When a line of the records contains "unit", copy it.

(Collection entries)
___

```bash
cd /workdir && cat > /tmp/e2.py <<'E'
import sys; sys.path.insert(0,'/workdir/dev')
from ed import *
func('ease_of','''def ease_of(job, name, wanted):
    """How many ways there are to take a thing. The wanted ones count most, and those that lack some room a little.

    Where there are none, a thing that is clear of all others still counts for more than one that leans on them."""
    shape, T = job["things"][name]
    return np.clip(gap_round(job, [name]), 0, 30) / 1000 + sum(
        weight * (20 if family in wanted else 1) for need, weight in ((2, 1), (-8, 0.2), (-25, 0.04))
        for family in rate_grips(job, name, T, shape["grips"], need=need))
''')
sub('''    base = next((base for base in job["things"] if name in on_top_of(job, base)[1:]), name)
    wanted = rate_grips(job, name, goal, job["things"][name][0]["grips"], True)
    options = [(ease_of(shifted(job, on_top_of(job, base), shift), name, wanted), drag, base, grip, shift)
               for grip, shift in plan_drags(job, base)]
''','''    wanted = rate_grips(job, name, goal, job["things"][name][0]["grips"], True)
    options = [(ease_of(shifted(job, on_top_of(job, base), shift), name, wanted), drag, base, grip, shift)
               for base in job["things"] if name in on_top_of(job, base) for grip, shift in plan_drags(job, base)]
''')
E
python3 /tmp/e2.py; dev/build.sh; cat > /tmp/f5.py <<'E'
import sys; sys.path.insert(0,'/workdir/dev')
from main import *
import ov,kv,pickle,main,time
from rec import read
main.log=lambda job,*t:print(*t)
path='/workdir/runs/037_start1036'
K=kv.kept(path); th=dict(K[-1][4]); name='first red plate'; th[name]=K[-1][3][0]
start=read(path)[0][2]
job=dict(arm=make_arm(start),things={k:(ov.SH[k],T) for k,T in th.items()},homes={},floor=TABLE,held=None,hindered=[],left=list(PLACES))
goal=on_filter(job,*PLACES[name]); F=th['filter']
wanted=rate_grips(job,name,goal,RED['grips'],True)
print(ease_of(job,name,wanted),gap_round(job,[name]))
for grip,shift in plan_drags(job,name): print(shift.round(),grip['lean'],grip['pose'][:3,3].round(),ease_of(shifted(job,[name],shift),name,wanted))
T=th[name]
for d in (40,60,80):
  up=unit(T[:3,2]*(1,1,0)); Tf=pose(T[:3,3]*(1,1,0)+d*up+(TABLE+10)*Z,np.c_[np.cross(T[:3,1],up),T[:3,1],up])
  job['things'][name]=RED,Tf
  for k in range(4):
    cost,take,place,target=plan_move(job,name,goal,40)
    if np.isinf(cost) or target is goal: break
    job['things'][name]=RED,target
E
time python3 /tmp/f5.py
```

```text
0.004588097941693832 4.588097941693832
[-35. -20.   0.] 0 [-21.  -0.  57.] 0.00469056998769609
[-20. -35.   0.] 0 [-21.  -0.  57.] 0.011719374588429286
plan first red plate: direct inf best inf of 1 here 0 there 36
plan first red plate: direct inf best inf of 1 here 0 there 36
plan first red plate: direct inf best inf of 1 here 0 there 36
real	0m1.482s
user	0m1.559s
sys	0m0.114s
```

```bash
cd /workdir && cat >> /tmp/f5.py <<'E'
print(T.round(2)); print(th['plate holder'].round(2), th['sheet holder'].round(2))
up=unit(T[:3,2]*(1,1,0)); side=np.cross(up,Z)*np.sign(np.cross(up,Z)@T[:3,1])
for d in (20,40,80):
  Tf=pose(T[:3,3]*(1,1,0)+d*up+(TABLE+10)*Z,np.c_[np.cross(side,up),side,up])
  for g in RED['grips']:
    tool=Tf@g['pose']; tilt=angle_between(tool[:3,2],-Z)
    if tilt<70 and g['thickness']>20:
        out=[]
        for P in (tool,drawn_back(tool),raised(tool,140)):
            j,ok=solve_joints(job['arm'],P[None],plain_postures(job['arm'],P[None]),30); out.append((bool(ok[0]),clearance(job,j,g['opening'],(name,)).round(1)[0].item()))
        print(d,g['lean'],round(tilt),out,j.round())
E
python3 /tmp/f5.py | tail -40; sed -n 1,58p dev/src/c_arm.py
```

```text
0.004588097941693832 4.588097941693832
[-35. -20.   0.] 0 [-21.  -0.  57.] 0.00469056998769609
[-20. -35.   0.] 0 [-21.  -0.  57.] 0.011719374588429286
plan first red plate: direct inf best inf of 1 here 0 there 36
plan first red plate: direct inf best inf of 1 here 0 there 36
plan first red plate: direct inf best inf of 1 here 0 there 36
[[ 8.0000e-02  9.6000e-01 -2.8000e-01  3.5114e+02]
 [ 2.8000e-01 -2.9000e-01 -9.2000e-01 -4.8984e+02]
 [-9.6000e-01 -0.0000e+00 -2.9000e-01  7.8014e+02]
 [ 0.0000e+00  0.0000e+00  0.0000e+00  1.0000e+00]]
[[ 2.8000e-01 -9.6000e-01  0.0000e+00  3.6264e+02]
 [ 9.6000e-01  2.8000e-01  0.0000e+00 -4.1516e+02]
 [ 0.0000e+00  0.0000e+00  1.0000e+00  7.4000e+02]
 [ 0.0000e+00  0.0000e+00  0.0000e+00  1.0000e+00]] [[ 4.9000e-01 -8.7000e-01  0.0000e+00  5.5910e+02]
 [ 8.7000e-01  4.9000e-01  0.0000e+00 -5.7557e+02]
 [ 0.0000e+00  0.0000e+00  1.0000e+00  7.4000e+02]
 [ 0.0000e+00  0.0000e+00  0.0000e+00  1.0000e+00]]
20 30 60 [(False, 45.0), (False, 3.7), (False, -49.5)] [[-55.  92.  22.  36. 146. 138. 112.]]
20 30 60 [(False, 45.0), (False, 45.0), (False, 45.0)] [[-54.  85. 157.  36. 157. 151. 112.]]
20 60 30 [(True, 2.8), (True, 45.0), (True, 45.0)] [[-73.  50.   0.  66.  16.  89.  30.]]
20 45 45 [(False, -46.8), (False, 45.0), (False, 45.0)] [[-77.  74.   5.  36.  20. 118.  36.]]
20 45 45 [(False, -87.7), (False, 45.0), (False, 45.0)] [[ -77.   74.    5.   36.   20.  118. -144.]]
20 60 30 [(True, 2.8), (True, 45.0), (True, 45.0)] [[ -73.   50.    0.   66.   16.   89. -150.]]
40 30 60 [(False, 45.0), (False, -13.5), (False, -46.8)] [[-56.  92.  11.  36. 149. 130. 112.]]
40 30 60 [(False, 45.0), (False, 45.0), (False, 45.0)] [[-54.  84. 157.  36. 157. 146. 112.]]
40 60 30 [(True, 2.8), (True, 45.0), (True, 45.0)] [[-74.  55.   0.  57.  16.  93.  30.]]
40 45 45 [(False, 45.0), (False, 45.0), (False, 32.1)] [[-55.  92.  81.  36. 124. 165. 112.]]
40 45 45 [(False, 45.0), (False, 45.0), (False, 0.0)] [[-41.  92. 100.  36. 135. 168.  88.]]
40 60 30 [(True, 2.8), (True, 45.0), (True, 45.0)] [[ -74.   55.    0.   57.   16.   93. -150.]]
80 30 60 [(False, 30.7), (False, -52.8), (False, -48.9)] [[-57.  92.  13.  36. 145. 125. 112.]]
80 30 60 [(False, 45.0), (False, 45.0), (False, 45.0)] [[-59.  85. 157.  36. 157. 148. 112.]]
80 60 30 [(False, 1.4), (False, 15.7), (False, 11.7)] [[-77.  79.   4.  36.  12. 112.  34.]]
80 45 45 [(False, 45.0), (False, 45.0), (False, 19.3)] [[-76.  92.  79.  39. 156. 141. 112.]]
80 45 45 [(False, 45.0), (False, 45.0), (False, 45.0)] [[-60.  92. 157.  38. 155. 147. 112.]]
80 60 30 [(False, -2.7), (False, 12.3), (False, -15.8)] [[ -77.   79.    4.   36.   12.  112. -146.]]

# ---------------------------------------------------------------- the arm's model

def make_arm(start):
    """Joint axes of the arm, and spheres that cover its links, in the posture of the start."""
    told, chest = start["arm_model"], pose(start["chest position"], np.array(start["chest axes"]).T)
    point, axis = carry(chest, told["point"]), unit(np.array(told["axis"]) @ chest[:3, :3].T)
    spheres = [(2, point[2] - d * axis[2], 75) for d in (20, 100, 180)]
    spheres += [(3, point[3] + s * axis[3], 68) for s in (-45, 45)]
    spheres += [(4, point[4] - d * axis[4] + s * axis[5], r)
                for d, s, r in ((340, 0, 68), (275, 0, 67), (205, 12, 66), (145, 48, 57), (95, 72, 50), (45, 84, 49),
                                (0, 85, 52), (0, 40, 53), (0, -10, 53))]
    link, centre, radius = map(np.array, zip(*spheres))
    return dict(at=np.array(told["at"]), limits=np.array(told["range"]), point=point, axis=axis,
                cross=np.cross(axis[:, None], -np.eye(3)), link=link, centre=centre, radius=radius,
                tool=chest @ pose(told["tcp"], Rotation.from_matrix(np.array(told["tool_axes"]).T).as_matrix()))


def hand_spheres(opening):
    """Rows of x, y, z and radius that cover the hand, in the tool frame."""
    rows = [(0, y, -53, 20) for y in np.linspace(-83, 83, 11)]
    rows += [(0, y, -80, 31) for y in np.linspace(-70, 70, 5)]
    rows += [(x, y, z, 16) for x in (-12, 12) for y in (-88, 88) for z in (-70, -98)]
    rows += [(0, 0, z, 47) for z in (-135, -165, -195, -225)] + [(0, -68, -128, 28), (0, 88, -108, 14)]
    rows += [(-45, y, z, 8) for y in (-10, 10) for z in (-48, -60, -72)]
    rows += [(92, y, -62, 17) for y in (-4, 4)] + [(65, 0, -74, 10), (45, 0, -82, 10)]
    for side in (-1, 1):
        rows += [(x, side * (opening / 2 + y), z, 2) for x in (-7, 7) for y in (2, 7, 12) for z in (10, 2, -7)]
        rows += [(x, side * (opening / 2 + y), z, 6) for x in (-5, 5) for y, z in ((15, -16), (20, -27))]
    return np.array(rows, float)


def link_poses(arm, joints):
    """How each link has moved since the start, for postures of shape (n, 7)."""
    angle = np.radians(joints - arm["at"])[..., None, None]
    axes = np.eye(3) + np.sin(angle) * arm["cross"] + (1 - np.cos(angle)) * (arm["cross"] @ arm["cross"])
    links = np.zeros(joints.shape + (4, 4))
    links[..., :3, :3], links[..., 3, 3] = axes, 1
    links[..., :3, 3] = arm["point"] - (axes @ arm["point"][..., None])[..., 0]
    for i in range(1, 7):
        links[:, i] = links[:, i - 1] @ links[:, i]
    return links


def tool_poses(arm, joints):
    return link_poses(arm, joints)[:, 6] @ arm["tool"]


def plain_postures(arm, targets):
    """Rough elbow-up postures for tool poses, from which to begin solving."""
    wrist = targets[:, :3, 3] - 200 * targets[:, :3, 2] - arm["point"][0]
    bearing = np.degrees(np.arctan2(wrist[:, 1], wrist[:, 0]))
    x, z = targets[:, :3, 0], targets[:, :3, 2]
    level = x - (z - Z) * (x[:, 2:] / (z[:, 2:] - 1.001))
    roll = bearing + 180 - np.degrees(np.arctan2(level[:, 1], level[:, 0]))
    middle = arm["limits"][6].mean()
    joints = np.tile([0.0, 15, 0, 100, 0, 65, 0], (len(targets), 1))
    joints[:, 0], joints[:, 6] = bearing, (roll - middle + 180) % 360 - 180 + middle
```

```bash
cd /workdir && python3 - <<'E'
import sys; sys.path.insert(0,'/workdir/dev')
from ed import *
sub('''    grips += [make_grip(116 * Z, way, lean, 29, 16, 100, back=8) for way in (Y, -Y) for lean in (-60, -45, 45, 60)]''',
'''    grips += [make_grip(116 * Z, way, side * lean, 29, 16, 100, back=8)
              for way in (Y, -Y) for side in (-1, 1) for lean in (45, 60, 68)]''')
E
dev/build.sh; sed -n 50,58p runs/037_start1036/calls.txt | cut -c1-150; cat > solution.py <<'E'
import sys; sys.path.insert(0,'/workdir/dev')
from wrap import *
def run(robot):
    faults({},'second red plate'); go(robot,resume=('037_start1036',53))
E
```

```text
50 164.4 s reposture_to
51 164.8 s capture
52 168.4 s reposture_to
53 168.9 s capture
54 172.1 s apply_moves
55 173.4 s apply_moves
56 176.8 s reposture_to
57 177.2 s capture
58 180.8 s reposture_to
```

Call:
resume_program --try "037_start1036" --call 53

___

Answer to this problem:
  up=unit(T[:3,2]*(1,1,0)); Tf=pose(T[:3,3]*(1,1,0)+d*up+(TABLE+10)*Z,np.c_[np.cross(T[:3,1],up),T[:3,1],up])
up=unit(T[:3,2]*(1,1,0)); side=np.cross(up,Z)*np.sign(np.cross(up,Z)@T[:3,1])
    point, axis = carry(chest, told["point"]), unit(np.array(told["axis"]) @ chest[:3, :3].T)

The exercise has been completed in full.